When a crisis happens, like this Covid-19 virus, we come face to face with our own vulnerability, our own mortality, and our own lack of control over events. What can we do to support those whom we love who are not coping well? Allow me to give a few suggestions that might help. Remember that the 2-metre distancing rule still ought to be maintained with those not from your household.
Listen to each other and hear the pain, the anguish, and the concern that is voiced under the words that are spoken. Often the words are spoken with a hint of anger but deep down inside there are deep concerns. These concerns can be debilitating, making every decision a monumental struggle. Showing understanding and compassion through listening actively allows the person not coping well the assurance that there are those that care and are willing to walk beside them through the difficult times of their life.
- Do some activity
- After listening to someone not coping well, going for a walk, whether along the street or through some open area allows the person to witness the resilience of nature. The fresh air, the camaraderie of a good friend, and the warm sun washing over their face ought to give them a sense of peace, knowing that, though things are not in their control, there is a sense of permanence in nature.

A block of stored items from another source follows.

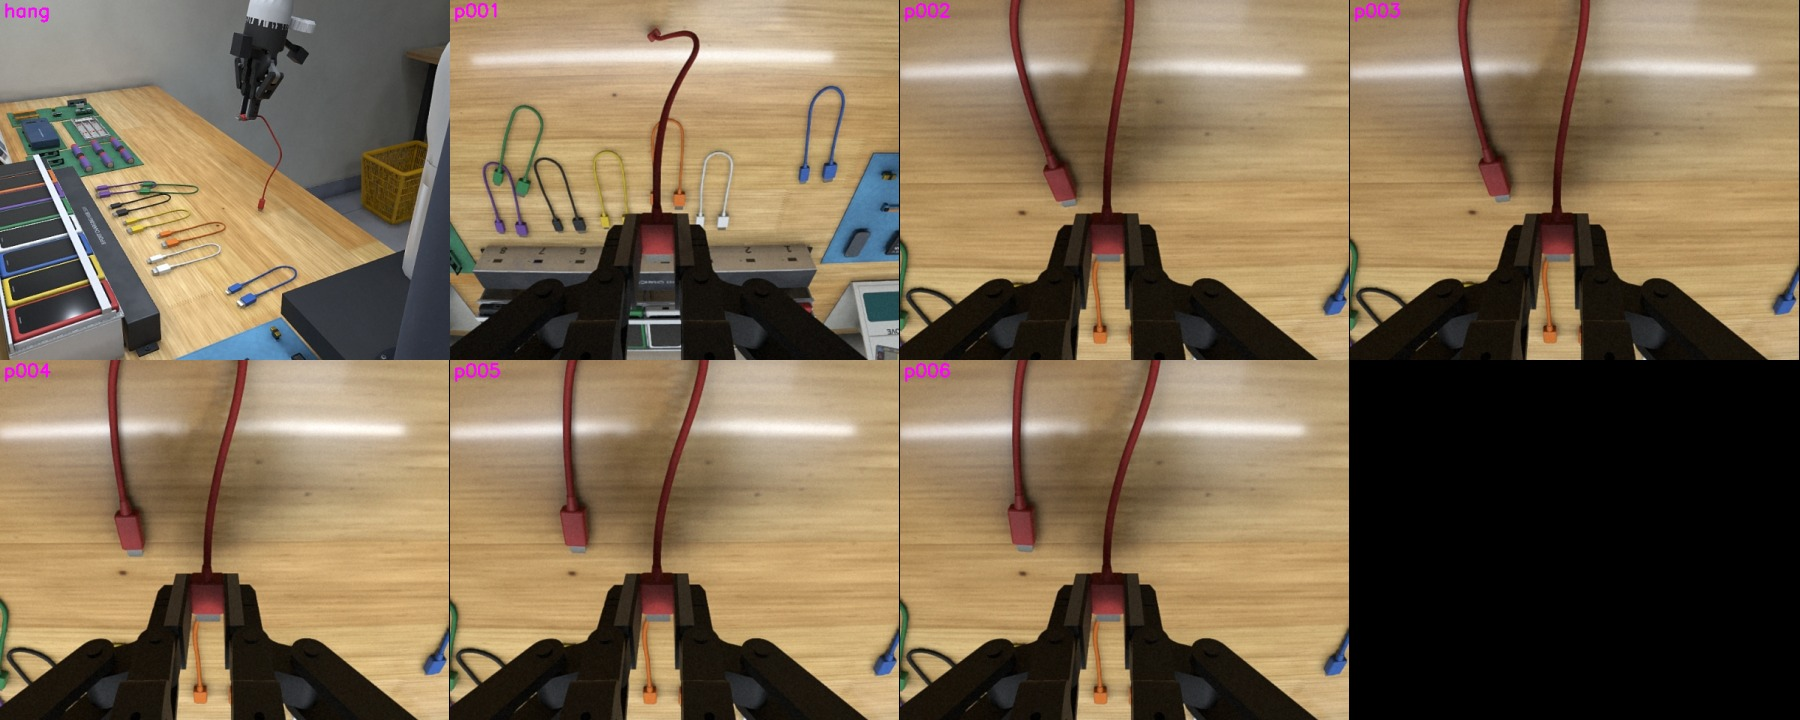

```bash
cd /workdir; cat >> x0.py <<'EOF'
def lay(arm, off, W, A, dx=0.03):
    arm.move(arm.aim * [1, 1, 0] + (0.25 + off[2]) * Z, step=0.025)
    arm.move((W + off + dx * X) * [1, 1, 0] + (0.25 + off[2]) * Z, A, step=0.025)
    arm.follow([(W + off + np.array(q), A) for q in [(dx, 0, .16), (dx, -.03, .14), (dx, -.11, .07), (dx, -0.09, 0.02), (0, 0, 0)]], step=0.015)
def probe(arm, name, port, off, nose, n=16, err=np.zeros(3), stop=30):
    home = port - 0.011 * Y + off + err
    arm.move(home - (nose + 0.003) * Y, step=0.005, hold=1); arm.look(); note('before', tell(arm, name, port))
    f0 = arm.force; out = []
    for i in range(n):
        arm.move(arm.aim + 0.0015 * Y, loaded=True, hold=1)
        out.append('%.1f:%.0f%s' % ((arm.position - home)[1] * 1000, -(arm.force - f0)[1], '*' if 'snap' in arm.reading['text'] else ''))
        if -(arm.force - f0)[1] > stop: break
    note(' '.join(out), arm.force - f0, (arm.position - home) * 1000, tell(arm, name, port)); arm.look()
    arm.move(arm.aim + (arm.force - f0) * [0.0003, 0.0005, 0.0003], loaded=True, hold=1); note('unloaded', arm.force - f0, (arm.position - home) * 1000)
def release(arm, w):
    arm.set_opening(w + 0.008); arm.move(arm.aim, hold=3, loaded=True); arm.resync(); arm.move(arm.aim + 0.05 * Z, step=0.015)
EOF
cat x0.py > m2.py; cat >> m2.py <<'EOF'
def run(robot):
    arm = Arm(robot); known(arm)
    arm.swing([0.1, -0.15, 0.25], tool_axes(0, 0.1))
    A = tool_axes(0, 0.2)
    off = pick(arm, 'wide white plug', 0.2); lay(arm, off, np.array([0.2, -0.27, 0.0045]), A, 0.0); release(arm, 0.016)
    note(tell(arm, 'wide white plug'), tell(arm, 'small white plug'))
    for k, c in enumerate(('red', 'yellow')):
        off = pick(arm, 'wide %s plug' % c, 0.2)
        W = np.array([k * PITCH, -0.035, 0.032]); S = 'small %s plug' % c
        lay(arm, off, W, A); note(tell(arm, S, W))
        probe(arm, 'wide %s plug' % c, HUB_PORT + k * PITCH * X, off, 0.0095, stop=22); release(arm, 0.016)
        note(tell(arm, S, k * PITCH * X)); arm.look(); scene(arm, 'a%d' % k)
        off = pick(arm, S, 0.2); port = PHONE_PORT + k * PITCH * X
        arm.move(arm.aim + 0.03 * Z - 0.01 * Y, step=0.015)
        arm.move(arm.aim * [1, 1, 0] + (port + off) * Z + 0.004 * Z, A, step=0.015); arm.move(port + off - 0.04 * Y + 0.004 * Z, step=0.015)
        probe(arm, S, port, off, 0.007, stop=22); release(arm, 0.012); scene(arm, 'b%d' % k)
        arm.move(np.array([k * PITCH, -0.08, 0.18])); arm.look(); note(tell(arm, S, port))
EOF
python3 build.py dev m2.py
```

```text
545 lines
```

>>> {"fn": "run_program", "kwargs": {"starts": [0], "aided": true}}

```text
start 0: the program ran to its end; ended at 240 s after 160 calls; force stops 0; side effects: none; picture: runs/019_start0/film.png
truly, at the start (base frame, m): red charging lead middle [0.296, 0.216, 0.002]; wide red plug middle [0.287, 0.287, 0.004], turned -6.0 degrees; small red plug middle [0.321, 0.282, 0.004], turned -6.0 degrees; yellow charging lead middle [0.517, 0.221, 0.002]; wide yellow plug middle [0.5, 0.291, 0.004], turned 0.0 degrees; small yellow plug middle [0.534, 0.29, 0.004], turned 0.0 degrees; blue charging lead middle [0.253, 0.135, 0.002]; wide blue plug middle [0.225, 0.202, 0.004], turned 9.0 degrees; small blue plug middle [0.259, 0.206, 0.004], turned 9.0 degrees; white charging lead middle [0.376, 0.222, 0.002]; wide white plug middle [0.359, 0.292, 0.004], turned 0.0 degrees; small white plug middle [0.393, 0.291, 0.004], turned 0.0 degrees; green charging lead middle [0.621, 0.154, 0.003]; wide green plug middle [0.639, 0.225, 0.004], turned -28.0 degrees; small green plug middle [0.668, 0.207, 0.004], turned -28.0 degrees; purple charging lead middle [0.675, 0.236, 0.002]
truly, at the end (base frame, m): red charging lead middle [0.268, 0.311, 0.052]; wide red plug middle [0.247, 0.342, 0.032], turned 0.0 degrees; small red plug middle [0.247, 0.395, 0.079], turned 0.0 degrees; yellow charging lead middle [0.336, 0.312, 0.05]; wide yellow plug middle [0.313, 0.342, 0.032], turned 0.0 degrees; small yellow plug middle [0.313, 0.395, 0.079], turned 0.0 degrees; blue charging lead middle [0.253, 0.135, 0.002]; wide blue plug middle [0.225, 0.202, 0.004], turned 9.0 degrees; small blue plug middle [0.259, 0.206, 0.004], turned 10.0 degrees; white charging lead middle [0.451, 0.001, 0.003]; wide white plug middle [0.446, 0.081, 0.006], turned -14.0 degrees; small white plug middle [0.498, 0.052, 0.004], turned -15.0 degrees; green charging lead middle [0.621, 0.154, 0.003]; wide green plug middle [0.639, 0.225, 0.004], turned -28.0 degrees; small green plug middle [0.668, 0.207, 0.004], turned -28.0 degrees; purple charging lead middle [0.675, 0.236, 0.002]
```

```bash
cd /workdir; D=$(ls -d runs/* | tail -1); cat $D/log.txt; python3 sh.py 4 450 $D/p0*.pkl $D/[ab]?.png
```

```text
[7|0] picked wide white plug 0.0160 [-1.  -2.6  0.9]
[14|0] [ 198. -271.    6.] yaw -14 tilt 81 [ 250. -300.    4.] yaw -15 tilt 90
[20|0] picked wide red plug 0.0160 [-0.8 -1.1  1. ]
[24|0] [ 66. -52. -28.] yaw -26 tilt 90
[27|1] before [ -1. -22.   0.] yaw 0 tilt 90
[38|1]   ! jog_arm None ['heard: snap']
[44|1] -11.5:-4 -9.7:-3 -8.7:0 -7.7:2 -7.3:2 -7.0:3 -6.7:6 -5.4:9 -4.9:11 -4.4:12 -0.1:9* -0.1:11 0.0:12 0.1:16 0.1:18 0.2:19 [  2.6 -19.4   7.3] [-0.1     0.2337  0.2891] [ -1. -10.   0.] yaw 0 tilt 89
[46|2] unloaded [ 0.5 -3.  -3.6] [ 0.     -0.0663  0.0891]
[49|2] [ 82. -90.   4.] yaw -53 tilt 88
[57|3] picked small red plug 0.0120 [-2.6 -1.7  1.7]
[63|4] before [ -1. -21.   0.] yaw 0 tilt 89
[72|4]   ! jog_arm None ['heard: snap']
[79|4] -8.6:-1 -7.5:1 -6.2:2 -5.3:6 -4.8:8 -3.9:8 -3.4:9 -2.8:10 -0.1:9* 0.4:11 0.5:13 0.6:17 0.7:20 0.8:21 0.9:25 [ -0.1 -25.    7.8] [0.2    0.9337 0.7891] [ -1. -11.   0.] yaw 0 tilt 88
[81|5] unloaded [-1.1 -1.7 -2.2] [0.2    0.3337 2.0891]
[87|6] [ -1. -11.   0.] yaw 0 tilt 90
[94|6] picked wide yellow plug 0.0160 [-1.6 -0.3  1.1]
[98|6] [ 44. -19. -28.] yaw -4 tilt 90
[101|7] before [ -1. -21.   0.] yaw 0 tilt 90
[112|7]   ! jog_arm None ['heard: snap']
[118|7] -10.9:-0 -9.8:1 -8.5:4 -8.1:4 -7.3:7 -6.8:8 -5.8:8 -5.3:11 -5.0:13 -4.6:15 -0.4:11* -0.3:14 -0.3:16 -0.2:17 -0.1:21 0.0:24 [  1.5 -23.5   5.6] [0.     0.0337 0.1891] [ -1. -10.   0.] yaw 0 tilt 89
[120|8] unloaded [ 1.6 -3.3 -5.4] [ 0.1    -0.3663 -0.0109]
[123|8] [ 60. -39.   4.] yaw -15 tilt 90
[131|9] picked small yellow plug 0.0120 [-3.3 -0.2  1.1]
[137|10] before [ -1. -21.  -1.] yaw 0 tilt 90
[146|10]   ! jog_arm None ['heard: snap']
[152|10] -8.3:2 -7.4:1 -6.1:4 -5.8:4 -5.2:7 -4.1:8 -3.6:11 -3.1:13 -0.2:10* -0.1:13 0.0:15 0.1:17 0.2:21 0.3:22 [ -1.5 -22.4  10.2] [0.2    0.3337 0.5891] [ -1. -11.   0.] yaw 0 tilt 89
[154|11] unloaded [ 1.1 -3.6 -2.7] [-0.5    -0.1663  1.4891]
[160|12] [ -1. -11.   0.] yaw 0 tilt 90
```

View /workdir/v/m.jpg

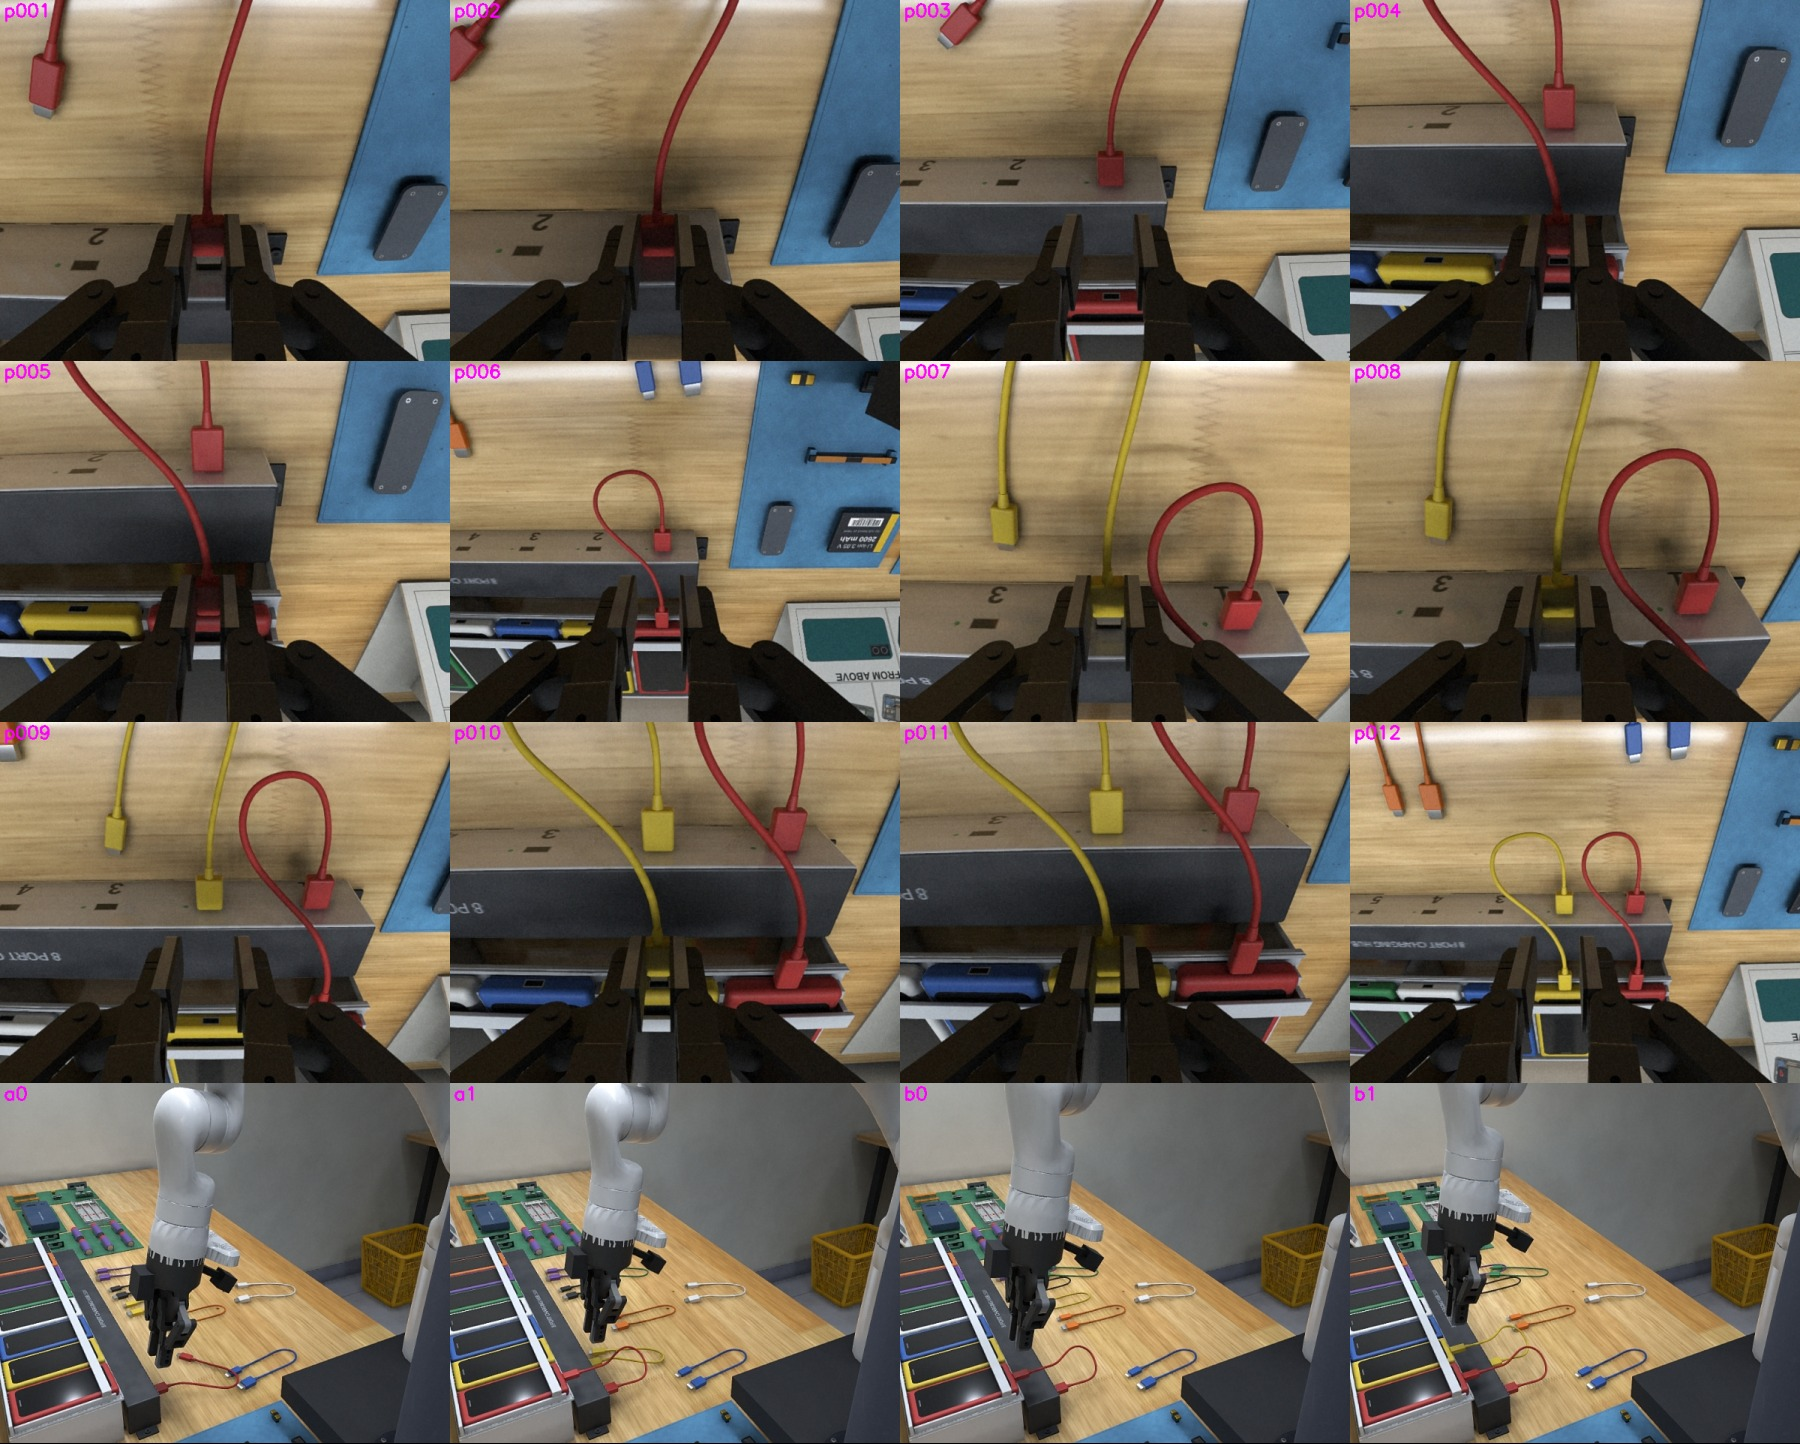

- Create something. Whether building a birdhouse, cleaning out a messy garage or planting a garden, the physical activity of actually doing something allows one the sense they are involved in making the world a better place to live.
- Together create a meal or some kind gesture for a neighbor or older friend that is need.
- Yoga: allow the body and the mind to rest. YouTube would have some good videos to watch that could provide guidance to make the yoga experience as good as possible.
- Allow the person to sit quietly on a park bench or in the back yard, close their eyes and listen to the sounds of nature. Bird calls, animal sounds and insects buzzing are all soothing reminders that life is precious, and each moment needs to be treasured.
- Ponder a favourite poem or a favourite saying, letting the words of the poem or the saying enter the heart and the mind, pushing out the concerns and worries of the day.
- Read aloud to each other, whether from a book of poems or from some other book of sayings. There is much reassurance that comes from the experiences of others who have ventured into the unknown before.
Encourage the person not coping well to write their thoughts, feelings, memories, and anxieties down on paper. Set a timer for two reasons: 1. They do not write for too long or 2. If the thoughts and words do not come right away, there is an end to the writing and the strain.
- Stick with them in love, now is when the person needs you more than ever.